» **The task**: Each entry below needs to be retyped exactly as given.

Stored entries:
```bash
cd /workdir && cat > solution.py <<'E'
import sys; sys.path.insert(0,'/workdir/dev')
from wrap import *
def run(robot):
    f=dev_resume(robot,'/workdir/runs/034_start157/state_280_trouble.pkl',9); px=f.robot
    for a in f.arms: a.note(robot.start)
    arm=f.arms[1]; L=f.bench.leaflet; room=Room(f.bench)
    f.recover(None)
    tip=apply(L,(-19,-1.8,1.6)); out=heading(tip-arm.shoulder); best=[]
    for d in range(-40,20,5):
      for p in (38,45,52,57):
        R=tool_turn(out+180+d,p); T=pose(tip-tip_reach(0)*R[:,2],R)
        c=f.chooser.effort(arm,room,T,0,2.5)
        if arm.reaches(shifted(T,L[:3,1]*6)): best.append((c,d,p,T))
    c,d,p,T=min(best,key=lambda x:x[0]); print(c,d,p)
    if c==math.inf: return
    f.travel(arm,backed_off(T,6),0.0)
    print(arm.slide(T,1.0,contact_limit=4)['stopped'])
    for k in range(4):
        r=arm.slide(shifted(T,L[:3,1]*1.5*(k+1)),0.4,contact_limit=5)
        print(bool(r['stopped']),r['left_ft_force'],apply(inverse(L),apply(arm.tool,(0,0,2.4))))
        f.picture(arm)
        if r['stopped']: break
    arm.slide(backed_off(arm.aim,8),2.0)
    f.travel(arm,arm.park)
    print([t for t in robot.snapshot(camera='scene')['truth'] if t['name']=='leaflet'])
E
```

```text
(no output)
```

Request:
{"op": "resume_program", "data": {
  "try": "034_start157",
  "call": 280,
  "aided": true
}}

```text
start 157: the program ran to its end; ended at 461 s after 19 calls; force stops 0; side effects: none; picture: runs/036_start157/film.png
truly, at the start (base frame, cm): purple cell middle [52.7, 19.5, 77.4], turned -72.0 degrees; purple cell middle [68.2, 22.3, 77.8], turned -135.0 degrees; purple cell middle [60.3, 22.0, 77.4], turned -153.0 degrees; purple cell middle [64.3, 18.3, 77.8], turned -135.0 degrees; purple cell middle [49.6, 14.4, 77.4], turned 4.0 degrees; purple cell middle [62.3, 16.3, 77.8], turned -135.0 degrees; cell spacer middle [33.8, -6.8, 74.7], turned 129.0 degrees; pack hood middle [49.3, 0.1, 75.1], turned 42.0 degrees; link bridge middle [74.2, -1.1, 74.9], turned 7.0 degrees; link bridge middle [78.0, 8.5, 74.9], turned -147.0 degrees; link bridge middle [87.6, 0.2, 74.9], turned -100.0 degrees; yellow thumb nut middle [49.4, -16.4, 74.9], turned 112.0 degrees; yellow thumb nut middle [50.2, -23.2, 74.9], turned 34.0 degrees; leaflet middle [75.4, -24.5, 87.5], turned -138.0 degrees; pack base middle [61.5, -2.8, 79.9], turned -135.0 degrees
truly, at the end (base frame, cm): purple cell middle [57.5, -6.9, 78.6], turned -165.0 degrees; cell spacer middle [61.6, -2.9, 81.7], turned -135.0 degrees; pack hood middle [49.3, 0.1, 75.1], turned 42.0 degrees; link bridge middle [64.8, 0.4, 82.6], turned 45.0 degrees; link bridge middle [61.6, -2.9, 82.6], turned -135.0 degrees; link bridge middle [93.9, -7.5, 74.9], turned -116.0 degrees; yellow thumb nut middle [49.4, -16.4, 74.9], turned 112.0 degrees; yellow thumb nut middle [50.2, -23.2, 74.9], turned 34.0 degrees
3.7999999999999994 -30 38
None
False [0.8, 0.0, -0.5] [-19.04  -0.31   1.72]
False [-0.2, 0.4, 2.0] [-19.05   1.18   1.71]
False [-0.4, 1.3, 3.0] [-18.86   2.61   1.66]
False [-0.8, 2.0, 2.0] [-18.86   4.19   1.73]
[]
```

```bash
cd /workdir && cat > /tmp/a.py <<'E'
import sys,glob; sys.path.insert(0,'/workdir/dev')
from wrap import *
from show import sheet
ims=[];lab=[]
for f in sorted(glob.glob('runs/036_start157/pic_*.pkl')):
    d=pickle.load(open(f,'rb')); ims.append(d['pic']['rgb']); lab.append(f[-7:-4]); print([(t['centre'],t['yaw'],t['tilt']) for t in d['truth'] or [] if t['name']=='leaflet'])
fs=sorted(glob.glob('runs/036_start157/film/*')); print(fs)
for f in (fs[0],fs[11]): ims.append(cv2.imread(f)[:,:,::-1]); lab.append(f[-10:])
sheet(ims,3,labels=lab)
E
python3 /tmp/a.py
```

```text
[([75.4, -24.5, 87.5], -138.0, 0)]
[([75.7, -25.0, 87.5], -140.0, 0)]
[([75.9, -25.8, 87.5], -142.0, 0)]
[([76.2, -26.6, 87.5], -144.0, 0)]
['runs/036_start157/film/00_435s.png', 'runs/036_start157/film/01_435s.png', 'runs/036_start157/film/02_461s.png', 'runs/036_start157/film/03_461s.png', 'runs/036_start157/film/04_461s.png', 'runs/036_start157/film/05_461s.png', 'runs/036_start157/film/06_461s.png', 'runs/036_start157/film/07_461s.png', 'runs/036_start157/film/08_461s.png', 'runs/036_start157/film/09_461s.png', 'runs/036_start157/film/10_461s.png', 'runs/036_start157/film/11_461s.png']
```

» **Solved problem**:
```bash
cd /workdir && cat > solution.py <<'E'
import sys; sys.path.insert(0,'/workdir/dev')
from wrap import *
def run(robot):
    f=dev_resume(robot,'/workdir/runs/034_start157/state_280_trouble.pkl',9); px=f.robot
    for a in f.arms: a.note(robot.start)
    arm=f.arms[1]; L=f.bench.leaflet; room=Room(f.bench)
    f.recover(None)
    tip=apply(L,(-19,-1.8,1.6)); out=heading(tip-arm.shoulder); best=[]
    for d in range(-40,20,5):
      for p in (38,45,52,57):
        R=tool_turn(out+180+d,p); T=pose(tip-tip_reach(0)*R[:,2],R)
        c=f.chooser.effort(arm,room,T,0,2.5)
        if arm.reaches(shifted(T,L[:3,1]*6)): best.append((c,d,p,T))
    c,d,p,T=min(best,key=lambda x:x[0]); print(c,d,p)
    if c==math.inf: return
    f.travel(arm,backed_off(T,6),0.0)
    print(arm.slide(T,1.0,contact_limit=4)['stopped'])
    for k in range(4):
        r=arm.slide(shifted(T,L[:3,1]*1.5*(k+1)),0.4,contact_limit=5)
        print(bool(r['stopped']),r['left_ft_force'],apply(inverse(L),apply(arm.tool,(0,0,2.4))))
        f.picture(arm)
        if r['stopped']: break
    arm.slide(backed_off(arm.aim,8),2.0)
    f.travel(arm,arm.park)
    print([t for t in robot.snapshot(camera='scene')['truth'] if t['name']=='leaflet'])
E
```

```text
(no output)
```

Request:
{"op": "resume_program", "data": {
  "try": "034_start157",
  "call": 280,
  "aided": true
}}

```text
start 157: the program ran to its end; ended at 461 s after 19 calls; force stops 0; side effects: none; picture: runs/036_start157/film.png
truly, at the start (base frame, cm): purple cell middle [52.7, 19.5, 77.4], turned -72.0 degrees; purple cell middle [68.2, 22.3, 77.8], turned -135.0 degrees; purple cell middle [60.3, 22.0, 77.4], turned -153.0 degrees; purple cell middle [64.3, 18.3, 77.8], turned -135.0 degrees; purple cell middle [49.6, 14.4, 77.4], turned 4.0 degrees; purple cell middle [62.3, 16.3, 77.8], turned -135.0 degrees; cell spacer middle [33.8, -6.8, 74.7], turned 129.0 degrees; pack hood middle [49.3, 0.1, 75.1], turned 42.0 degrees; link bridge middle [74.2, -1.1, 74.9], turned 7.0 degrees; link bridge middle [78.0, 8.5, 74.9], turned -147.0 degrees; link bridge middle [87.6, 0.2, 74.9], turned -100.0 degrees; yellow thumb nut middle [49.4, -16.4, 74.9], turned 112.0 degrees; yellow thumb nut middle [50.2, -23.2, 74.9], turned 34.0 degrees; leaflet middle [75.4, -24.5, 87.5], turned -138.0 degrees; pack base middle [61.5, -2.8, 79.9], turned -135.0 degrees
truly, at the end (base frame, cm): purple cell middle [57.5, -6.9, 78.6], turned -165.0 degrees; cell spacer middle [61.6, -2.9, 81.7], turned -135.0 degrees; pack hood middle [49.3, 0.1, 75.1], turned 42.0 degrees; link bridge middle [64.8, 0.4, 82.6], turned 45.0 degrees; link bridge middle [61.6, -2.9, 82.6], turned -135.0 degrees; link bridge middle [93.9, -7.5, 74.9], turned -116.0 degrees; yellow thumb nut middle [49.4, -16.4, 74.9], turned 112.0 degrees; yellow thumb nut middle [50.2, -23.2, 74.9], turned 34.0 degrees
3.7999999999999994 -30 38
None
False [0.8, 0.0, -0.5] [-19.04  -0.31   1.72]
False [-0.2, 0.4, 2.0] [-19.05   1.18   1.71]
False [-0.4, 1.3, 3.0] [-18.86   2.61   1.66]
False [-0.8, 2.0, 2.0] [-18.86   4.19   1.73]
[]
```

```bash
cd /workdir && cat > /tmp/a.py <<'E'
import sys,glob; sys.path.insert(0,'/workdir/dev')
from wrap import *
from show import sheet
ims=[];lab=[]
for f in sorted(glob.glob('runs/036_start157/pic_*.pkl')):
    d=pickle.load(open(f,'rb')); ims.append(d['pic']['rgb']); lab.append(f[-7:-4]); print([(t['centre'],t['yaw'],t['tilt']) for t in d['truth'] or [] if t['name']=='leaflet'])
fs=sorted(glob.glob('runs/036_start157/film/*')); print(fs)
for f in (fs[0],fs[11]): ims.append(cv2.imread(f)[:,:,::-1]); lab.append(f[-10:])
sheet(ims,3,labels=lab)
E
python3 /tmp/a.py
```

```text
[([75.4, -24.5, 87.5], -138.0, 0)]
[([75.7, -25.0, 87.5], -140.0, 0)]
[([75.9, -25.8, 87.5], -142.0, 0)]
[([76.2, -26.6, 87.5], -144.0, 0)]
['runs/036_start157/film/00_435s.png', 'runs/036_start157/film/01_435s.png', 'runs/036_start157/film/02_461s.png', 'runs/036_start157/film/03_461s.png', 'runs/036_start157/film/04_461s.png', 'runs/036_start157/film/05_461s.png', 'runs/036_start157/film/06_461s.png', 'runs/036_start157/film/07_461s.png', 'runs/036_start157/film/08_461s.png', 'runs/036_start157/film/09_461s.png', 'runs/036_start157/film/10_461s.png', 'runs/036_start157/film/11_461s.png']
```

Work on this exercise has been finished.